Discussion
For us, neurosurgeons working mostly in tertiary referral centers, it seems obvious that sudden headache accompanied with nausea and sensory disturbances is a subarachnoid hemorrhage (SAH) or other hemorrhagic stroke until proven otherwise. However, even in countries like Finland, with a rather high incidence of SAH and well-equipped and well-funded public emergency medicine, we frequently encounter patients with delayed diagnosis of aneurysm rupture. Although diagnosis in our case was attained with MRI (because of private oupatient clinic setting), a conventional CT scan readily available in any hospital ER would have been brilliantly sufficient, had it crossed the mind of the unfortunate ER physician that this patient really DID have the diagnosis that first comes to mind. But what are the reasons for, and how frequent is, this kind of potentially fatal – and to us, incomprehensible – misjudgement?
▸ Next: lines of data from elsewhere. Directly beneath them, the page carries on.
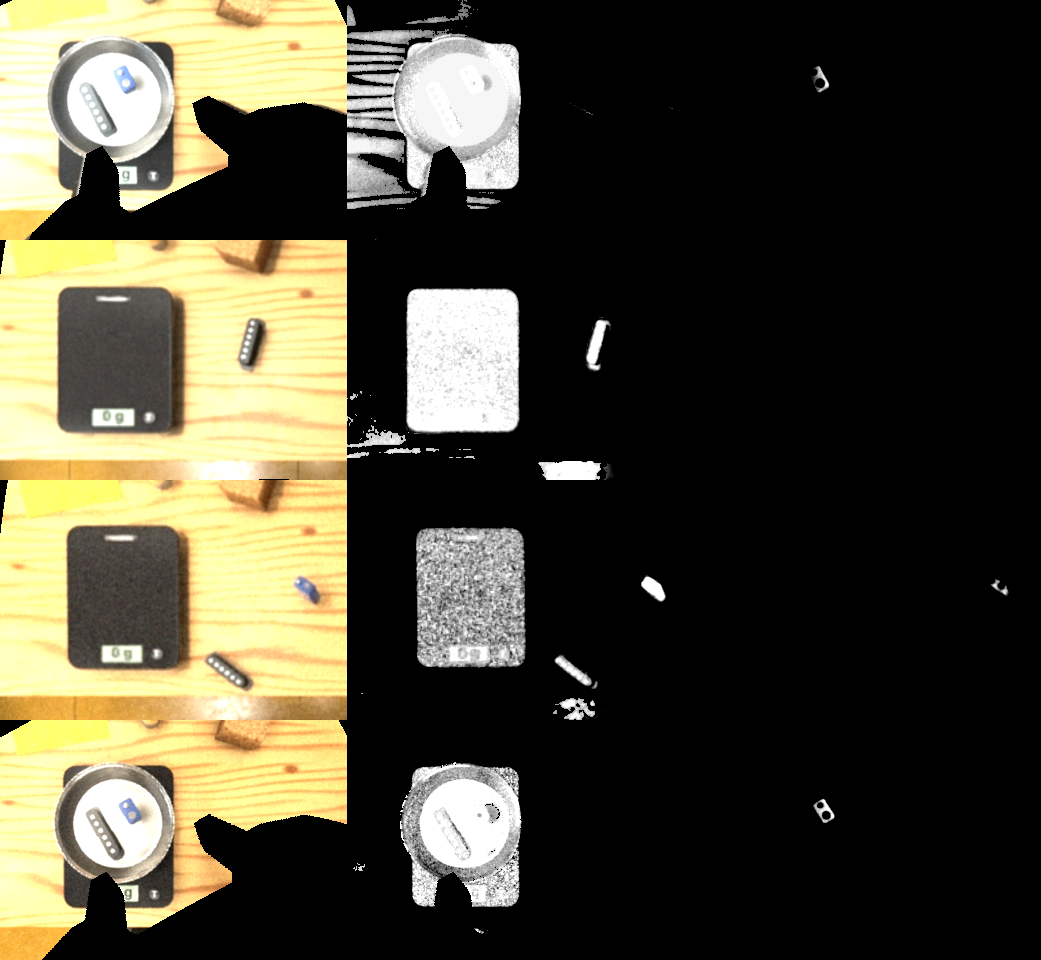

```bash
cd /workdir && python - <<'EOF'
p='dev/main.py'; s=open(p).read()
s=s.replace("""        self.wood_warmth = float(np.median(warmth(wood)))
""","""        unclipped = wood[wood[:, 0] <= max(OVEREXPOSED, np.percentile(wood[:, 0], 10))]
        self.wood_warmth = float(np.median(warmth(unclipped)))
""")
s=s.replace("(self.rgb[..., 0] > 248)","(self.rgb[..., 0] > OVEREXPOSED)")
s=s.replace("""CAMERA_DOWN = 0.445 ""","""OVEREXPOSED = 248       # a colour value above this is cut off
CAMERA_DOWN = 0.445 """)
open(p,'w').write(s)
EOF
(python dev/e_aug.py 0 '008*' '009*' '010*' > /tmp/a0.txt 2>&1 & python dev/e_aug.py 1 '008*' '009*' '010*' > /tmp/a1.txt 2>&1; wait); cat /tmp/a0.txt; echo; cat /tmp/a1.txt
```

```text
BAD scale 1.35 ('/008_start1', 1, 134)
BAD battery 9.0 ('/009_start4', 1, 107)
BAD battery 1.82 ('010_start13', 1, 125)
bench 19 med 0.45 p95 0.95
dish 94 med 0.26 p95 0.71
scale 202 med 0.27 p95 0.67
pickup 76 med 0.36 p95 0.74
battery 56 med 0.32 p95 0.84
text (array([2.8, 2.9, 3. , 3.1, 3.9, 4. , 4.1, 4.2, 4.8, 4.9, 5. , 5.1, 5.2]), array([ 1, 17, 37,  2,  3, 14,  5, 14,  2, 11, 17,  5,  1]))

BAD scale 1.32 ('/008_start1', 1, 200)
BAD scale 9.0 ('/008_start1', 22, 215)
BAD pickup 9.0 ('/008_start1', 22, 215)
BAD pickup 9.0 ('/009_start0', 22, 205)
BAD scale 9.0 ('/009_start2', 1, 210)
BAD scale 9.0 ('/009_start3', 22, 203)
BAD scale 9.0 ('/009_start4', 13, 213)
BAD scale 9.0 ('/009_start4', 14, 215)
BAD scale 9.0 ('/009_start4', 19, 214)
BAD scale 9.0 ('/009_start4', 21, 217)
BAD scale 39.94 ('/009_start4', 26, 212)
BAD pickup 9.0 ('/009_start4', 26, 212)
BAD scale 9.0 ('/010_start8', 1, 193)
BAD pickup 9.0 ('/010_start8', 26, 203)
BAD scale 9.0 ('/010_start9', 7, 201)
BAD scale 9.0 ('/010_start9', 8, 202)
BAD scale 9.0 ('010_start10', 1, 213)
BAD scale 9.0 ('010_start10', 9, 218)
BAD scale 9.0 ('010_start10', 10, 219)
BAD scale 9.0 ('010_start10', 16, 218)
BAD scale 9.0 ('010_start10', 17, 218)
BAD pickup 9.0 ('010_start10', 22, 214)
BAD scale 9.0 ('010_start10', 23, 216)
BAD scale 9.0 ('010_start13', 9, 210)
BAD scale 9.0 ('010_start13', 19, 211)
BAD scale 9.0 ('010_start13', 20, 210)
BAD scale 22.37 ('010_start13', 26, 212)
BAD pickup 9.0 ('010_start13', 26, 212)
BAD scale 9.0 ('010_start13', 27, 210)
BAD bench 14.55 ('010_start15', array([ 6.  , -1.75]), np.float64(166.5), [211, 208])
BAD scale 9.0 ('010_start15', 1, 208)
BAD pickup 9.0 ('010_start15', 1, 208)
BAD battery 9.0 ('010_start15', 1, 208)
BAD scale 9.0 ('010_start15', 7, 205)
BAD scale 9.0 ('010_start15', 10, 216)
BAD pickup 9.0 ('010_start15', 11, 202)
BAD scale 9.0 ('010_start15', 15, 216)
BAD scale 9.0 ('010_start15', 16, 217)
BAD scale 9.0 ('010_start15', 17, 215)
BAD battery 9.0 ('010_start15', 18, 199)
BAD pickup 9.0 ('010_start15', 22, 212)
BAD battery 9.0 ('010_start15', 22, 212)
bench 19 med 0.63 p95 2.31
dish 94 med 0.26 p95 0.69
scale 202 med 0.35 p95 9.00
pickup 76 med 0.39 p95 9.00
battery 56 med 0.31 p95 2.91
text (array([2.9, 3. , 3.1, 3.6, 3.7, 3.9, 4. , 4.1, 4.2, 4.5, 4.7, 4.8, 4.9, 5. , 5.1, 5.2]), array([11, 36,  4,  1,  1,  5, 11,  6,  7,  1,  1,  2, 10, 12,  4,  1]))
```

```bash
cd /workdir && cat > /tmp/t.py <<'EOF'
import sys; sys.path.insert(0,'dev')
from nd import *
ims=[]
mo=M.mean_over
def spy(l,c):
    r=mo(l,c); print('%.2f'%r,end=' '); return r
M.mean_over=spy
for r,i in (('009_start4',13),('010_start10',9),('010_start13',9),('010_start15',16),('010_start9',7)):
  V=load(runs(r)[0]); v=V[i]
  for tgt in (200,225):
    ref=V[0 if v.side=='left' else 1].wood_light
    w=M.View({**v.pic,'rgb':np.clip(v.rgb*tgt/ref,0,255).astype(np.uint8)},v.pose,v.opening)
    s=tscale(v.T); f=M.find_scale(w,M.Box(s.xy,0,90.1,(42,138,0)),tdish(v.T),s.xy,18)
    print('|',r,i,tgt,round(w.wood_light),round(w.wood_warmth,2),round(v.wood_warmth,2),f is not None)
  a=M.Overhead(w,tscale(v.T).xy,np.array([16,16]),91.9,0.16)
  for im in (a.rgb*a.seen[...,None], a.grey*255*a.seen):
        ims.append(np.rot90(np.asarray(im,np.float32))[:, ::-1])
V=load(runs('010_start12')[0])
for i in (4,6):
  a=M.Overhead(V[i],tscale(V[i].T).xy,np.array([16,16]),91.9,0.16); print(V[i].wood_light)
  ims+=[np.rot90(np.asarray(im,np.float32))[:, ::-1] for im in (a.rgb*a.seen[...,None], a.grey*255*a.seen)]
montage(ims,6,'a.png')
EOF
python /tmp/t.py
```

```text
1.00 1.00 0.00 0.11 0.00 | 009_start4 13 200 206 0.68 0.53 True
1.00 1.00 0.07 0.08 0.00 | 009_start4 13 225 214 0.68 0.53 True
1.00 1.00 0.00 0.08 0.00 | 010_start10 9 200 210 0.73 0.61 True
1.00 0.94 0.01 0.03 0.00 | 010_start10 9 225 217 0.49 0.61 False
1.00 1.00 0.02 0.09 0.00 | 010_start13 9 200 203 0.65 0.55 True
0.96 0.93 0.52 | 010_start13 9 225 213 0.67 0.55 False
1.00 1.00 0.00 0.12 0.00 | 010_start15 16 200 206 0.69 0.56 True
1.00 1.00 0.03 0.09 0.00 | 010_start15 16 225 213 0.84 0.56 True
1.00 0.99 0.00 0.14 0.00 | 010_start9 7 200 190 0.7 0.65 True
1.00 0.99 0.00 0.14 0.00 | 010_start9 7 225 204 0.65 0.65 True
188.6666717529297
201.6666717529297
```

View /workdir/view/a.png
Probably the most important reason – and the one perhaps difficult to appreciate from the vantage point of a referral center neurosurgeon – is that SAH is actually not a very common cause of severe headache. Perry et al. (1) have reported that in a Canadian cohort of almost 2000 patients admitted to a hospital ER for a sudden, severe headache, only 6.5% actually had SAH. Althought the cohort only included fully alert, neurologically intact patients, it is noteworthy that 79% of the cohort described their headache as “the worst they’ve ever had”. Even lower figures were seen in a recent UK study (2), where only 2.7% of ER patients with sudden, severe headache had SAH. The authors of this study also questioned the rationale for lumbar puncture to rule out SAH after normal CT scan in headache patients, since the negative predictive value of CT in this population was 99.8%.
So how common in the misdiagnosis in SAH patients? Kowalski et al reported on a US cohort of SAH patients (3), showing that 12% of the patients were initially misdiagnosed by a health care professional. Failure to perform a CT was the most common mistake in 73% of the cases. Of those misdiagnosed, 21% experienced rebleeding before adequate treatment, and this was associated with increased risk of death and severe disability after a long term follow-up. Initial health care professional-related misdiagnosis of 13% was also observed in a Japanese cohort (4), resulting in rebleeding in 26% of the patients with delayed diagnosis.
Although missed SAH diagnoses should definitely be avoided to decrease unnecessary morbidity and mortality from preventable rebleedings, the above-mentioned observations also have interesting connotations for epidemiological studies. Although high, the rebleeding risk of a ruptured aneurysm is clearly less than 100%. If up to 10-15% of SAH patients EVENTUALLY diagnosed are initially misdiagnosed, even in developed countries with adequate health care services, how many mild SAH patients who never experience a rebleeding will go unnoticed? If there are geographic differences in susceptibility to misdiagnose mild SAH, could these explain part of the observed variability of incidence of SAH?